Clark Gable’s Love Interests Helped Pave His Road to Superstardom: ‘He Never Had a Mother Figure’
Clark Gable had doubts about playing Rhett Butler because the original Gone With the Wind script required him to cry. The legendary star, known as the King of Hollywood during the 1930s, built his career by cultivating a dashing yet masculine persona that belied the blue-collar circumstances of his upbringing. But with diligence — and the help of the women who loved him — he became one of Hollywood’s first superstars. “He married older women in the beginning because he never had a mother figure,” film historian Pierre Montiel exclusively tells Closer.
The Ohio-born actor’s mother died when he was an infant, leaving William Clark Gable in the care of his gruff father, who drilled oil wells for a living. “His father was not a warm person. Clark just tolerated him,” Robert Matzen, author of Fireball: Carole Lombard and the Mystery of Flight 3, shares in Closer‘s latest issue, on newsstands now. A tall, gangly child with large ears, Clark suffered from shyness and retreated into the sonnets of Shakespeare. Though mechanically inclined and a good huntsman, he passionately loved literature and music.
As a young man, he worked a variety of odd jobs and even spent time as a lumberjack before inheriting $300 from his mother’s family at age 21. The money bought Clark’s freedom and allowed him to leave Ohio and his father behind. “He met an acting group on the West Coast that was run by Josephine Dillon, who was 14 years his senior. She took him under her wing,” relates Montiel. Josephine had Clark’s teeth straightened and hair cut, and she devised a diet and exercise regimen to bulk up his scrawny frame.
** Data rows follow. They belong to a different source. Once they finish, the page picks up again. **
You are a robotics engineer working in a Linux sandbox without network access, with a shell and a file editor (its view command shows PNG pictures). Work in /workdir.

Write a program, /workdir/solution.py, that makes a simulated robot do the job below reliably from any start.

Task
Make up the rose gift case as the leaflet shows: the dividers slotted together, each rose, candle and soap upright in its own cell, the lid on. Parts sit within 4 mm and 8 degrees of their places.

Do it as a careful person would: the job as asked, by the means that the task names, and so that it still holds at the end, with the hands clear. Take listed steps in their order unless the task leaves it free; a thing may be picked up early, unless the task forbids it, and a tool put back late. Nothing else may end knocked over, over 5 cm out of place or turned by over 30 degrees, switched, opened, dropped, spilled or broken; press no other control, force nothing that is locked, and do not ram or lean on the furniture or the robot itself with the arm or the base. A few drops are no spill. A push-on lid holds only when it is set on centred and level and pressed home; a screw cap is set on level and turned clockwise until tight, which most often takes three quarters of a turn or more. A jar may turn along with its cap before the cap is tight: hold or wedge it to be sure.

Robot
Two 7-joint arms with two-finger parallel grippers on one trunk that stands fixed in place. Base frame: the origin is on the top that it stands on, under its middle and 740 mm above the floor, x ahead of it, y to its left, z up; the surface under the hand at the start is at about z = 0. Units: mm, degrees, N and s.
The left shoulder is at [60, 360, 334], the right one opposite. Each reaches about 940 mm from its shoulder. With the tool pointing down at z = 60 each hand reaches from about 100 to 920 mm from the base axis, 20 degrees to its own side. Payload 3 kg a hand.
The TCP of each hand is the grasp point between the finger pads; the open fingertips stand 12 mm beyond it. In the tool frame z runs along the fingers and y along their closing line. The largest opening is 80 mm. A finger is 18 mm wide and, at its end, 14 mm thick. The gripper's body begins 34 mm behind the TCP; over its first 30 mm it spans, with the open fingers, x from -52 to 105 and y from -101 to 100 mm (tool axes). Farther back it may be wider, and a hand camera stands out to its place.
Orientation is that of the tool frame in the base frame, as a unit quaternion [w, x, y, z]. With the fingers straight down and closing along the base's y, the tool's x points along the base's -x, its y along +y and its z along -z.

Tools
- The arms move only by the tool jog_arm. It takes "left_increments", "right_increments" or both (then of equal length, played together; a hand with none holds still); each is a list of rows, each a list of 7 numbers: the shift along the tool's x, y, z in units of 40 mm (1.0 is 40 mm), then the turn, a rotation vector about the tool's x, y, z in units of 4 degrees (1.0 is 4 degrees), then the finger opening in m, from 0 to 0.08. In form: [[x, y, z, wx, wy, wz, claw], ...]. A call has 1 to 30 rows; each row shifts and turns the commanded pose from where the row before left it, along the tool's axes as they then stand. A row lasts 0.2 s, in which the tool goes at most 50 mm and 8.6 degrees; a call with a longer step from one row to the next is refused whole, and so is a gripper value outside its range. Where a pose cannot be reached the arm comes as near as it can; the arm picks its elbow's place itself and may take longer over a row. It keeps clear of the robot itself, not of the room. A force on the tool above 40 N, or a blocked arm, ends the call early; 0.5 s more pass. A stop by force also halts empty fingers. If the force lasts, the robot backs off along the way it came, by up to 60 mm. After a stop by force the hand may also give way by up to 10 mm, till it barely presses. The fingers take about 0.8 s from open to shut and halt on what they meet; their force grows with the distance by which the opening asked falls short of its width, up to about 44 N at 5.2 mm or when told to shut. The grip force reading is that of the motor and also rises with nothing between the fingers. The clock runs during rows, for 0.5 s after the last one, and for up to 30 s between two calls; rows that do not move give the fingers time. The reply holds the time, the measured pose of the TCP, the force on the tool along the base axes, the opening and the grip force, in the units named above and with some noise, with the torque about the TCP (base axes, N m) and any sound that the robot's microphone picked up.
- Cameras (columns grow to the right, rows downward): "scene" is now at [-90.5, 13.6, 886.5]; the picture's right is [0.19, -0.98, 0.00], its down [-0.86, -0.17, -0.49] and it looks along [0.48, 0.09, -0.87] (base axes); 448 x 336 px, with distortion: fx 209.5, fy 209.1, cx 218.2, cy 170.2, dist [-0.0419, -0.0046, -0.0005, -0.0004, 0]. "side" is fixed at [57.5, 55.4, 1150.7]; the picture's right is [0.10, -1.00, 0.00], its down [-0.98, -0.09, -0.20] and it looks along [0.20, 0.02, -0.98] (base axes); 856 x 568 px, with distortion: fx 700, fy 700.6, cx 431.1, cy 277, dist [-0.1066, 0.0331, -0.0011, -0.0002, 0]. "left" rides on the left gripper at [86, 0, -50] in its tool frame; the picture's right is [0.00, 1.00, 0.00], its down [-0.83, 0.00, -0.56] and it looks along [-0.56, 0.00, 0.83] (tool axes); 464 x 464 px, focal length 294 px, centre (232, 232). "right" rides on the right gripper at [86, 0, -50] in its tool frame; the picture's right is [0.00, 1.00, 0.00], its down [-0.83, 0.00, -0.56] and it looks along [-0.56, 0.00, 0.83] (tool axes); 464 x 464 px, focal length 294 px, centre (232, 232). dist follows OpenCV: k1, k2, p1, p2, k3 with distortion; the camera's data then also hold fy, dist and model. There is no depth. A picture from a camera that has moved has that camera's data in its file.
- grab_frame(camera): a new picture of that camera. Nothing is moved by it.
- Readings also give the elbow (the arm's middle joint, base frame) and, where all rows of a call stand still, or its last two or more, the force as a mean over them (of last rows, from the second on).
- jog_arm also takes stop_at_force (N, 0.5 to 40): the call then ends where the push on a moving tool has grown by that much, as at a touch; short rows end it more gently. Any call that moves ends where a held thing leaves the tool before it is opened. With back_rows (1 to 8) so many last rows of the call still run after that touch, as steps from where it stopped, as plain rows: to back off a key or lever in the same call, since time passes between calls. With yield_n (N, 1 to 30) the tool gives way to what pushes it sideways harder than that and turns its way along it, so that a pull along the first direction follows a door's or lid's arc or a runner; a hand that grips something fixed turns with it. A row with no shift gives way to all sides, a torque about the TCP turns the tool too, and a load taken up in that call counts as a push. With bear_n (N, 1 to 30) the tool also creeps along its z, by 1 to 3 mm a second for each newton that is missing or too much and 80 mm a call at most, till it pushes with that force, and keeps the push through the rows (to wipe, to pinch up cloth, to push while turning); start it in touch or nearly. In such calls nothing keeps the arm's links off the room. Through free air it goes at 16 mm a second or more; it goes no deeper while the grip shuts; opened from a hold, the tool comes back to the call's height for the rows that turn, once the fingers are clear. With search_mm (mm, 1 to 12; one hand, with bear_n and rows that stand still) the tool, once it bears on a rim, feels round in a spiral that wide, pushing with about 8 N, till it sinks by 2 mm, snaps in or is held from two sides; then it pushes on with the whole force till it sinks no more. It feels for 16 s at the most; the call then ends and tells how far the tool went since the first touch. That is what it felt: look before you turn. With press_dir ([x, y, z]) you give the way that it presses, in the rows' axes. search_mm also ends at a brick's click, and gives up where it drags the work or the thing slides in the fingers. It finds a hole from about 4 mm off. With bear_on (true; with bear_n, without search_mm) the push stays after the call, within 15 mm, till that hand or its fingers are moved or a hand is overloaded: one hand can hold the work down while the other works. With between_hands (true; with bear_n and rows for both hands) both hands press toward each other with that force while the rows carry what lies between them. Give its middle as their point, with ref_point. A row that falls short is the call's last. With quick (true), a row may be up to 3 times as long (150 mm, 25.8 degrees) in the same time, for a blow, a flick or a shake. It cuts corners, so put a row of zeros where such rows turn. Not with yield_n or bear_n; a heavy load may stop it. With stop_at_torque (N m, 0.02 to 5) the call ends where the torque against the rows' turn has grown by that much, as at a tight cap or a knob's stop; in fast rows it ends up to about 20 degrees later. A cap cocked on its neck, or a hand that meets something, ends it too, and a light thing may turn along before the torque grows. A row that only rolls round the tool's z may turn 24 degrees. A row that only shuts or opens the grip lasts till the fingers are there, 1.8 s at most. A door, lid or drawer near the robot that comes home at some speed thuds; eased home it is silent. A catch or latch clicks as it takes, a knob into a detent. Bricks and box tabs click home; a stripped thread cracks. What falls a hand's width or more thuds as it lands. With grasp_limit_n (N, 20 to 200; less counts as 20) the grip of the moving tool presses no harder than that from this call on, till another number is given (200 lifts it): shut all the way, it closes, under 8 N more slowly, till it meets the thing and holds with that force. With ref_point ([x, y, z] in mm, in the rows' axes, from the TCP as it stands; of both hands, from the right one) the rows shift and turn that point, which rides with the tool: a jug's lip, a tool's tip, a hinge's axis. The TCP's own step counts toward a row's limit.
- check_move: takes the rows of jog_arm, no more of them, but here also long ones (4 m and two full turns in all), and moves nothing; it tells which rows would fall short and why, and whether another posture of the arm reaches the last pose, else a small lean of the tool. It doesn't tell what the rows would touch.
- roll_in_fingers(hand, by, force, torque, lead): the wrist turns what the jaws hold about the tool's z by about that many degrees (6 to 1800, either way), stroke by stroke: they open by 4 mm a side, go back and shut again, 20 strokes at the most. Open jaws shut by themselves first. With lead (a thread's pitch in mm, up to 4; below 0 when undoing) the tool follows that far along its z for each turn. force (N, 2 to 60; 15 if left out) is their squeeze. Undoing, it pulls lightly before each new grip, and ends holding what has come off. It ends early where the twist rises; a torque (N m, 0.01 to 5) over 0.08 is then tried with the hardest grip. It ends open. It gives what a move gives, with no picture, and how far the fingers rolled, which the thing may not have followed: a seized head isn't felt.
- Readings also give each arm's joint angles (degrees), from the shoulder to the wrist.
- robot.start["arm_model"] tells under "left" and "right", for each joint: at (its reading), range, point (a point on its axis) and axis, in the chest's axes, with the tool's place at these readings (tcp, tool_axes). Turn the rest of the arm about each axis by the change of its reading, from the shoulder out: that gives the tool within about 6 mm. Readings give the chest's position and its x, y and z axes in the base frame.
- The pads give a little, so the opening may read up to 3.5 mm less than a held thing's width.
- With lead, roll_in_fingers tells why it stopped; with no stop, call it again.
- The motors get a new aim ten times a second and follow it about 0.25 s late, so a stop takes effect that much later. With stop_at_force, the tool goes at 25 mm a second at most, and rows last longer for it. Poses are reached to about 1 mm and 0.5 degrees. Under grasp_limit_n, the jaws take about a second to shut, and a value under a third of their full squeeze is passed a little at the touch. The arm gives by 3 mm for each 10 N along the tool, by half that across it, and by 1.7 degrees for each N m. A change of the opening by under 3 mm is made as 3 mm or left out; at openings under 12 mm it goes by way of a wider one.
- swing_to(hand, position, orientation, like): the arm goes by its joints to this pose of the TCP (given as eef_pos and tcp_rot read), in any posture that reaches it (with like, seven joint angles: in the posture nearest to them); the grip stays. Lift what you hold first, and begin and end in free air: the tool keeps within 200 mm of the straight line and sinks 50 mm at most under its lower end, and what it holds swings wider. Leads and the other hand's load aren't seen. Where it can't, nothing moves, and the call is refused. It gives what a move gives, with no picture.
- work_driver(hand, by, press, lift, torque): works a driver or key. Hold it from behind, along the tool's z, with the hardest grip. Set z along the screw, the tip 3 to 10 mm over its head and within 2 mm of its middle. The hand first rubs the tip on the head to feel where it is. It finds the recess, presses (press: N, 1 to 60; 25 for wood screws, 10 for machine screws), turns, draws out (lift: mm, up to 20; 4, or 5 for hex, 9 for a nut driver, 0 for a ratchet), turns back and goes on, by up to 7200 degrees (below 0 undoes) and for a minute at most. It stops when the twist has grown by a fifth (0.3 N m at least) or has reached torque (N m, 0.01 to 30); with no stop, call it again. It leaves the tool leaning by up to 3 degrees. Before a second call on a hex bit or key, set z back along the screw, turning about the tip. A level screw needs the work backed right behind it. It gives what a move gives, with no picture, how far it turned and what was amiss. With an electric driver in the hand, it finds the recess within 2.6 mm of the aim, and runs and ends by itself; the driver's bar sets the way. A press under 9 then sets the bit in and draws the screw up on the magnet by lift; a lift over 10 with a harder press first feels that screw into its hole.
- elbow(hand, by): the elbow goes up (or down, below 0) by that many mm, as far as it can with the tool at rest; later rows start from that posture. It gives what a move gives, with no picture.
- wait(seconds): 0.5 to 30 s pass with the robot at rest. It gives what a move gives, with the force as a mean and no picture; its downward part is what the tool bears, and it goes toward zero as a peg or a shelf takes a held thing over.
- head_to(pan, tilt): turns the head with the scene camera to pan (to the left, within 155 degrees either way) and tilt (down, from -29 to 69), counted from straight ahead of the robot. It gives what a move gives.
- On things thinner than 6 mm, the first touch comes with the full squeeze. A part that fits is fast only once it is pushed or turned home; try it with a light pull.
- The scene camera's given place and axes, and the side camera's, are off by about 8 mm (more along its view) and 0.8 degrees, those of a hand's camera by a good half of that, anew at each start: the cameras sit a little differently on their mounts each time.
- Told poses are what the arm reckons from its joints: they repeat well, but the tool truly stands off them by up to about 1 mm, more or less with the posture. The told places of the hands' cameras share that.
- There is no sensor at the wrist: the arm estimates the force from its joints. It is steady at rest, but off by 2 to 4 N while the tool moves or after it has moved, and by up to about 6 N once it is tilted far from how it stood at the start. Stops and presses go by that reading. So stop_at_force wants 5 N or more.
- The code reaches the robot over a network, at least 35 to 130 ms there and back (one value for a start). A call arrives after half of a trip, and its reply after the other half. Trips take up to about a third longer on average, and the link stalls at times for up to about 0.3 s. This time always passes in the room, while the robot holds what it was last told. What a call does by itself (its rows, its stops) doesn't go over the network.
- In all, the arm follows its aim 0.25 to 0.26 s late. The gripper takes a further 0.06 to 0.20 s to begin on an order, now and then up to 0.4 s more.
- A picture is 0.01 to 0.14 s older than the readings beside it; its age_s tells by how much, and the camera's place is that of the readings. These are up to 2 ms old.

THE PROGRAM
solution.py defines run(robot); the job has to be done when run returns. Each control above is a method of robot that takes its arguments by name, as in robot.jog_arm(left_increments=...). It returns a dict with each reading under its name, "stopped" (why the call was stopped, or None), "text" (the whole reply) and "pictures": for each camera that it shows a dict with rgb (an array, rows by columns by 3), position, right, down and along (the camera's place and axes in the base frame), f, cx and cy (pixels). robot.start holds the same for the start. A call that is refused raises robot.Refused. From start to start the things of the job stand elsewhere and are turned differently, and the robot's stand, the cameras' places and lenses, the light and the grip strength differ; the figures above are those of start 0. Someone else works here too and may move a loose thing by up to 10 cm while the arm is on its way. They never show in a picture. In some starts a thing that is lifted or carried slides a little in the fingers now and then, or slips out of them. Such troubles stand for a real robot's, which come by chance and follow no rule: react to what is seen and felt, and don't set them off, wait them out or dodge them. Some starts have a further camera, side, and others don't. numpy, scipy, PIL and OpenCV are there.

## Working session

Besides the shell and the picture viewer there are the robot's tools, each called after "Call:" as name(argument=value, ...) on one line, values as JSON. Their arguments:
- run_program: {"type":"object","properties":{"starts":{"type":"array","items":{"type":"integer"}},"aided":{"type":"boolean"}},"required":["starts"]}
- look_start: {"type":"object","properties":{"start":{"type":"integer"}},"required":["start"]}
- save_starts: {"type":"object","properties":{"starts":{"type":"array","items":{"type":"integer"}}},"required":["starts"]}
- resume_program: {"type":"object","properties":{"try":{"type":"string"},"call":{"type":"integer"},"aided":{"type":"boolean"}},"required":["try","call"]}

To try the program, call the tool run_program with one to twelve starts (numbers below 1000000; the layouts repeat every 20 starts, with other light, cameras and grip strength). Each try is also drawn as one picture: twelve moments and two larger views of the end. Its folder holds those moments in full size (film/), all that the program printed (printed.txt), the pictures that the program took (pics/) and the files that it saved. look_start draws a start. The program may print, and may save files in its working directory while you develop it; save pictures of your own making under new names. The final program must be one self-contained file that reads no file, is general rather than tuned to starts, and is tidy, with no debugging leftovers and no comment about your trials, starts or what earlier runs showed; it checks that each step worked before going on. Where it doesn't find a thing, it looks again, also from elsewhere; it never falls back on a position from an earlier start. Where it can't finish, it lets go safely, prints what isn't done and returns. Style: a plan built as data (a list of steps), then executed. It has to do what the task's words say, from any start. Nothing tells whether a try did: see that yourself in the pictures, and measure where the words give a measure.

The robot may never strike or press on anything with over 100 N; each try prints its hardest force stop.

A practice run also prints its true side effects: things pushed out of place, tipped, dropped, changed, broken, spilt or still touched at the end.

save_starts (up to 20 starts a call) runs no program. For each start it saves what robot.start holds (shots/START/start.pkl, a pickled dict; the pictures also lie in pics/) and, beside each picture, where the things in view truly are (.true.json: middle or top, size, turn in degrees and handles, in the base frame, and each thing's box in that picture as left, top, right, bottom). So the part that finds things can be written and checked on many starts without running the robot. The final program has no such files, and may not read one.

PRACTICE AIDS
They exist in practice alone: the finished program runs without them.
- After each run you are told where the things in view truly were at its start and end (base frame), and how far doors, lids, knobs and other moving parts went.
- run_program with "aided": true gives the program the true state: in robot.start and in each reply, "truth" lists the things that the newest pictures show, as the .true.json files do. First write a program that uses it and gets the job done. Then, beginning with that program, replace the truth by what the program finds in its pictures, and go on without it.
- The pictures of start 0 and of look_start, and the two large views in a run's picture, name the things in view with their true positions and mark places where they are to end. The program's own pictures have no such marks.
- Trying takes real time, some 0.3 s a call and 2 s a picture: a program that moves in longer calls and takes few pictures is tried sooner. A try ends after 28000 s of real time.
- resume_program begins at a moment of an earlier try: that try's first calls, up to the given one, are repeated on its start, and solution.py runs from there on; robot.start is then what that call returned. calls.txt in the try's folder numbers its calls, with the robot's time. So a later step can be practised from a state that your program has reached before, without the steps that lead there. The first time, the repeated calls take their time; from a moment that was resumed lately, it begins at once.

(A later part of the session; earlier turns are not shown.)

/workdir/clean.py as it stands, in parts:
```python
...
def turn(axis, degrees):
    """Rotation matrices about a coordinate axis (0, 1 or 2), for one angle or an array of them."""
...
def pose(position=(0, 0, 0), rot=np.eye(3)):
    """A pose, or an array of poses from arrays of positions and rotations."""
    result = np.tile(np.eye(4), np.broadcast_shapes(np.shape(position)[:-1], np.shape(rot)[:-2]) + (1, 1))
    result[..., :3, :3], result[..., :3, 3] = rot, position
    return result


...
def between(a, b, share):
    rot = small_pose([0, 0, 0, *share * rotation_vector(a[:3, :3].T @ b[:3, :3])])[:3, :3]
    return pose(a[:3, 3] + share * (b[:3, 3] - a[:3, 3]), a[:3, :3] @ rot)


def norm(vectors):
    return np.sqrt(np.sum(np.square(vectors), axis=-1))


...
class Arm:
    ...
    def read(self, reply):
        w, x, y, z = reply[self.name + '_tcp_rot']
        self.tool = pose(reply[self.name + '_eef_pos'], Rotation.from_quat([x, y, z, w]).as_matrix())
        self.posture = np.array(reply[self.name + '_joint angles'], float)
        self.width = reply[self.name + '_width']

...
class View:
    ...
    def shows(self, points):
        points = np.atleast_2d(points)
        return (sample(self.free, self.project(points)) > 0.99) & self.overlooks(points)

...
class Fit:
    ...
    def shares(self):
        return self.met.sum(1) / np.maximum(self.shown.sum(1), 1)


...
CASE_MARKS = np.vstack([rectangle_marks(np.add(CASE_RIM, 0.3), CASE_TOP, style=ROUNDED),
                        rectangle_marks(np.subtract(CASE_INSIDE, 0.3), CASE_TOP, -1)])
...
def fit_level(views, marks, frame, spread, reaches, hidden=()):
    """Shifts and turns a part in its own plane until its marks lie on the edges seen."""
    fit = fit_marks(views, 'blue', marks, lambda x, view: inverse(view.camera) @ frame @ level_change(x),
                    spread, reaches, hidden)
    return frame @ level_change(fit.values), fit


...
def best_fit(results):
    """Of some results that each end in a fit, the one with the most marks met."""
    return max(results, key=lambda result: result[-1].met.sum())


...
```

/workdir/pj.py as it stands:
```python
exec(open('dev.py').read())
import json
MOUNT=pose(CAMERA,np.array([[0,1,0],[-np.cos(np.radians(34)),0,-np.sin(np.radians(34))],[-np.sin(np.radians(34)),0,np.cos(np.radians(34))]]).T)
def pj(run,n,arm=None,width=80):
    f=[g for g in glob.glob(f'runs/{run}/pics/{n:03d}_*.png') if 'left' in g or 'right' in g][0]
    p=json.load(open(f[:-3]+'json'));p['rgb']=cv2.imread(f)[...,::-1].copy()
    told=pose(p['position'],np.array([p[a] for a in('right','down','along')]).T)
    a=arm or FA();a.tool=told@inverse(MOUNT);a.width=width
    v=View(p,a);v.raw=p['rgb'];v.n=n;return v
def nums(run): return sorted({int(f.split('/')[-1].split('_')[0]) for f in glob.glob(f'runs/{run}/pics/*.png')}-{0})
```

With better posture, the right clothes, and training to deepen his high-pitched voice, he began to look and sound like a leading man. Despite their age difference, the couple wed in 1924. “It was a strange marriage, but it worked for a few years,” notes Montiel. “He found work as a film extra and on stage, but after the ’20s went by, he drifted away from Josephine.”
Clark moved up into a new marriage to Texas socialite Maria Langham. Though she was 17 years older than Clark, Maria gave him a pass into high society. “He learned how to socialize with that kind of crowd and became very well liked,” shares Montiel. Without Josephine to manage his career, Clark signed up with Minna Wallis, who urged MGM to capitalize on his masculine “lumberjack in evening wear” appeal. It worked.
Movie lovers who came to see the rising star in 1931’s Dance, Fools, Dance, costarring Joan Crawford, swooned. “Never have we seen audiences work themselves into such enthusiasm,” crowed The Hollywood Reporter.
Though it feels out of step with today’s values, Clark’s propensity to be rough with his women in films — like the famous GWTW scene in which Rhett carries a protesting Scarlett up the stairs to the bedroom — added to his masculine allure. “It played into fantasies of the time, to have a good-looking man give you the caveman treatment and then make love to you,” says Montiel. “It was something that no man had done before in movies. It helped Clark take Hollywood and the world by storm.”
With a reputation as the ultimate ladies’ man, it’s no surprise that Clark was an unfaithful husband, engaging in many casual affairs. “He used women for his ego and his pleasure,” says Matzen. That began to change when he met 24-year-old comic actress Carole Lombard on the set of 1932’s No Man of Her Own. Though the pair did not immediately start an affair, they became buddies. Carole even felt comfortable enough to poke fun at Clark by gifting him with a large baked ham bearing his likeness!
Four years later, Clark and Carole met again at the Mayfair Ball, a glamorous annual event where they danced, talked and spent a magical night together. “It is an extra dividend when you like the girl you’ve fallen in love with,” the Misfits actor once said. As a couple, Clark and Carole, who wed in 1939 soon after his divorce from Maria was finalized, were perfectly matched. “She wasn’t afraid of him and would put him in his place. She also taught him how to be more down to earth,” says Montiel. In turn, Carole joined Clark on his expeditions. “She was a tomboy. She became a capable camper and hunter to please him,” says Matzen.
Carole also brought Margaret Mitchell’s best-seller, Gone With the Wind, to Clark’s attention and urged him to make the film despite his misgivings. The role of Rhett Butler, would, of course, cement his legend in Hollywood. After their marriage, the pair moved to a farm, where they raised poultry. Clark continued to act, but Carole took fewer jobs, hoping to start a family. But it wasn’t to be. The plane bringing Carole home in 1942 from a tour selling war bonds crashed on takeoff in Las Vegas, killing all 22 people on board and leaving Clark grief-stricken. “It’s like he aged 10 years in one weekend,” Matzen says, adding Clark “lost his drive to be a movie star and started drinking a lot more.”
Eventually, the It Happened One Night alum resumed making movies and even married two more times, but no one could ever replace Carole. After his death in 1960, he was laid to rest beside her. “It was a perfect thing,” he said of his lost love. “I never expect[ed] to find it again.”